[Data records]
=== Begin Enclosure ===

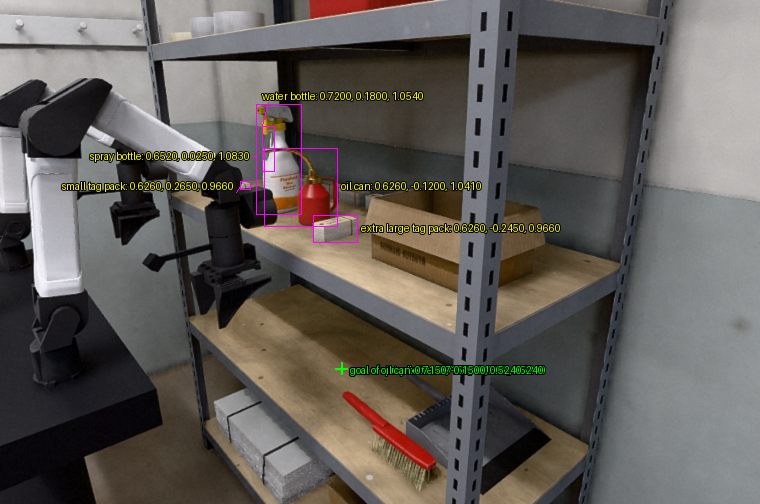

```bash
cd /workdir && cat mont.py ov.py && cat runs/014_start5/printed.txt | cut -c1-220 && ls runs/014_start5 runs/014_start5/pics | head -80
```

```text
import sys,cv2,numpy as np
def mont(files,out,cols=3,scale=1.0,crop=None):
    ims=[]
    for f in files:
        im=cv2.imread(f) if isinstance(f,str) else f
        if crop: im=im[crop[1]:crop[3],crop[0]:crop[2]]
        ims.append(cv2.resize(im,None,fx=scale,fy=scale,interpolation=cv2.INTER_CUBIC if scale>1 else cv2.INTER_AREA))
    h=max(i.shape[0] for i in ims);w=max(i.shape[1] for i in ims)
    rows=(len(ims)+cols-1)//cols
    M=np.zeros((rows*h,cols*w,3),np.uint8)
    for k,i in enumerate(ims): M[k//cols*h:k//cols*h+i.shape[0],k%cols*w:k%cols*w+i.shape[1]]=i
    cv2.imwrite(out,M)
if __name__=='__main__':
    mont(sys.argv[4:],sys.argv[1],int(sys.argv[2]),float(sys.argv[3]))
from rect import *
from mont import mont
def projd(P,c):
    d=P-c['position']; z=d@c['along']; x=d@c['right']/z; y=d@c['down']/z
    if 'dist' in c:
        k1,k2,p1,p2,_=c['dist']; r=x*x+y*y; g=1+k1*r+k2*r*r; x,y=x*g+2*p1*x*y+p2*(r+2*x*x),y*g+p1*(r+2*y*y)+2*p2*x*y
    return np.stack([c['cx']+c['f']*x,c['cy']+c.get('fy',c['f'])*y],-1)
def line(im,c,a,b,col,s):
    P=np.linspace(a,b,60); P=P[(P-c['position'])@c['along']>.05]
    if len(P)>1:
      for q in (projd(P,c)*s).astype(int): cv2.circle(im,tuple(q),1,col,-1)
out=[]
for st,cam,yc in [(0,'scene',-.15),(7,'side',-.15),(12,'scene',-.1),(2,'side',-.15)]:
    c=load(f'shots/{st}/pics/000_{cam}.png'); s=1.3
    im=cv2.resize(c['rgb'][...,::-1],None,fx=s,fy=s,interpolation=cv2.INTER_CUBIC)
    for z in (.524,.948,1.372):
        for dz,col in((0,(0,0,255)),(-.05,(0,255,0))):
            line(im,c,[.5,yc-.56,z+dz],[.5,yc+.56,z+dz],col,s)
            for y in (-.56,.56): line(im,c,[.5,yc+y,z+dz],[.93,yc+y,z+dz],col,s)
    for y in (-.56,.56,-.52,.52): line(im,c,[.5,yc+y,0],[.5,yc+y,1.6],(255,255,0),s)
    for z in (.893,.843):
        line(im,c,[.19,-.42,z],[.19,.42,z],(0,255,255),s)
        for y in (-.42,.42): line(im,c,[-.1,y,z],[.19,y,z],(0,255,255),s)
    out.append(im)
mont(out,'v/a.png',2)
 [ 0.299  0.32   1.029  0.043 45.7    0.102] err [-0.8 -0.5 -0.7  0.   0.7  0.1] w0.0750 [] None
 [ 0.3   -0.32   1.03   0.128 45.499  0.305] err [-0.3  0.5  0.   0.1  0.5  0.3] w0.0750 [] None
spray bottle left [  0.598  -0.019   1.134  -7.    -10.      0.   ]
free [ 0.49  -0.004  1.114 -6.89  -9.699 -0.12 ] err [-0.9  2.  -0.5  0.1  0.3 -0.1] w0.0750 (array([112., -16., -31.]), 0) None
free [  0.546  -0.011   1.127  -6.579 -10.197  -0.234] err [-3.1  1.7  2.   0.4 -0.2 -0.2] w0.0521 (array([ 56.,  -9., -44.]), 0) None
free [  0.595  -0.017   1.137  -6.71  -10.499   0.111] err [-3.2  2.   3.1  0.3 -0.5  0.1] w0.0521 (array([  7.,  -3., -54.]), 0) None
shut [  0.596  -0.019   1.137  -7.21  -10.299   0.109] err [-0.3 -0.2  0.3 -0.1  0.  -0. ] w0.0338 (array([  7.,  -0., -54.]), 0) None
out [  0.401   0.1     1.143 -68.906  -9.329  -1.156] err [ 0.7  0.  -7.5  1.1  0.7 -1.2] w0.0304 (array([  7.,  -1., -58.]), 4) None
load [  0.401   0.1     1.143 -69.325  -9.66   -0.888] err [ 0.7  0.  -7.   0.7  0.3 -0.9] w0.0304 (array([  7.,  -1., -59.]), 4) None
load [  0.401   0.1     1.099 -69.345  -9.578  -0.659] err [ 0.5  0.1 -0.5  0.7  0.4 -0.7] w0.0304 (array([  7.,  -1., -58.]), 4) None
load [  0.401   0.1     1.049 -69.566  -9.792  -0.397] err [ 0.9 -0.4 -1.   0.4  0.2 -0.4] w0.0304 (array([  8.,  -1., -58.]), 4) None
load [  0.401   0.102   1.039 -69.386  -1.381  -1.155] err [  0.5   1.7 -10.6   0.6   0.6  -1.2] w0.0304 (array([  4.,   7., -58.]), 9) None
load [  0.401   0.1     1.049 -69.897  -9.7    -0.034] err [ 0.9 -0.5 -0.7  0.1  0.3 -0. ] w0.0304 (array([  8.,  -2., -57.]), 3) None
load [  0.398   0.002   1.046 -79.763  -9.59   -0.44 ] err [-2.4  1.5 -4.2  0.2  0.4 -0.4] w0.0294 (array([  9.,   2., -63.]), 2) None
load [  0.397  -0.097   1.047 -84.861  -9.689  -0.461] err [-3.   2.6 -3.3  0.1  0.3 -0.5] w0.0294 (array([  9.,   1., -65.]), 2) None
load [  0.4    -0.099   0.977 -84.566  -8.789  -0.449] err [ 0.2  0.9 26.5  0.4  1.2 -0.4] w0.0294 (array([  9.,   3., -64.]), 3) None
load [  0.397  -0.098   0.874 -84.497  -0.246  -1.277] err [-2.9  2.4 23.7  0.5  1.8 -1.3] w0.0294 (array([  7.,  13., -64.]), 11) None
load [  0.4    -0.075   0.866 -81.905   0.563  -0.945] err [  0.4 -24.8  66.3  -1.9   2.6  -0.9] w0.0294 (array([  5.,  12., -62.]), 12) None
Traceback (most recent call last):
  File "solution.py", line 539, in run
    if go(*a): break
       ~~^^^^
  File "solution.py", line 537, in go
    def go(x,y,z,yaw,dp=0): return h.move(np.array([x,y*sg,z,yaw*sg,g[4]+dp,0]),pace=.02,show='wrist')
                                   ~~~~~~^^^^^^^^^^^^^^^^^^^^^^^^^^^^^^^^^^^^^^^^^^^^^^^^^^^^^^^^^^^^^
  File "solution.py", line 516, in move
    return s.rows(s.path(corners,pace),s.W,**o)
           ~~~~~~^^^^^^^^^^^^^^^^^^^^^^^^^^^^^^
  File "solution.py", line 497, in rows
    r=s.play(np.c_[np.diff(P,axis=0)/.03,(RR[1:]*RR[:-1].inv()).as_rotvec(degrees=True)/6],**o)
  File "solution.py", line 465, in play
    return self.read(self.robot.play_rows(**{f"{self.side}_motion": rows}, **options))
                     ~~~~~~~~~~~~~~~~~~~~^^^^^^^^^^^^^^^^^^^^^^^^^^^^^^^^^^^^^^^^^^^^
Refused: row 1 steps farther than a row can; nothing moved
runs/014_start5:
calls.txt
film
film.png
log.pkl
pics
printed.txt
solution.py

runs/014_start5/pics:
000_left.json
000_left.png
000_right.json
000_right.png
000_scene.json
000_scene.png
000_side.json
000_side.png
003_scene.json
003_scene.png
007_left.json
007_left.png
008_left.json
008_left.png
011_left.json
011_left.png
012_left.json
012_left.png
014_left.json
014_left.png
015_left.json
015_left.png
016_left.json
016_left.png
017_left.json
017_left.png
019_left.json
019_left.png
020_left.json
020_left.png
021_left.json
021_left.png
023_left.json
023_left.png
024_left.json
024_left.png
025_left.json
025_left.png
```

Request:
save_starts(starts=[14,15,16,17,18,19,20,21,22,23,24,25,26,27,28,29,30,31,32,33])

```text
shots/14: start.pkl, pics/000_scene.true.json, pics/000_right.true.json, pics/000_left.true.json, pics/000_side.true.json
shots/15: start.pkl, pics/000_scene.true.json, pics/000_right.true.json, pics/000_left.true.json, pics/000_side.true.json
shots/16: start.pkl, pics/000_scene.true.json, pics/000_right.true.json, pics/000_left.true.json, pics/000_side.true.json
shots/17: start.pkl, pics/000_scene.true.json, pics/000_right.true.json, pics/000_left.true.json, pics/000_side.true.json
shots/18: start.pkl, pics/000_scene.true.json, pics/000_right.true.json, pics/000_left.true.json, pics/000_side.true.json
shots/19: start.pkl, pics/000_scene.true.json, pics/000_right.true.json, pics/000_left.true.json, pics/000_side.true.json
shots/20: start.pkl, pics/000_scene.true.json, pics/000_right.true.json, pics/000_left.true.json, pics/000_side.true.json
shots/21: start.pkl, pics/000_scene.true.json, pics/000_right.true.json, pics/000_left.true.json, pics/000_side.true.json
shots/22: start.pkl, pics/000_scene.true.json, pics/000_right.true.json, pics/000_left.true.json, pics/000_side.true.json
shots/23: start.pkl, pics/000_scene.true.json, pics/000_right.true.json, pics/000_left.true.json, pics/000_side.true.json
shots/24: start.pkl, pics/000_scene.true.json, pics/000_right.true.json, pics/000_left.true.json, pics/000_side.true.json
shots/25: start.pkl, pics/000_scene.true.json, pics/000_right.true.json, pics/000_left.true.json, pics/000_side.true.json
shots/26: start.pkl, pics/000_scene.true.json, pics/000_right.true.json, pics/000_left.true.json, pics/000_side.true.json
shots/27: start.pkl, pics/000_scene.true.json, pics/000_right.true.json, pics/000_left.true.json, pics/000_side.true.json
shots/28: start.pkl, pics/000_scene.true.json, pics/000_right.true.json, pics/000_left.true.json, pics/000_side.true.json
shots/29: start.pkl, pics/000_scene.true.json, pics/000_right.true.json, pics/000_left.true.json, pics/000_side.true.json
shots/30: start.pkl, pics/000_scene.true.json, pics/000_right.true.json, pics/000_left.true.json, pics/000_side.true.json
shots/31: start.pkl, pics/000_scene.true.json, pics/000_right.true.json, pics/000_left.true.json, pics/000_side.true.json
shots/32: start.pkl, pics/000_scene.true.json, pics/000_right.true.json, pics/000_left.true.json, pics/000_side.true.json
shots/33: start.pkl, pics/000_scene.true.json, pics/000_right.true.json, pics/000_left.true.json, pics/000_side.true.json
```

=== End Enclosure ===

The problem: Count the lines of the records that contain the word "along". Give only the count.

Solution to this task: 2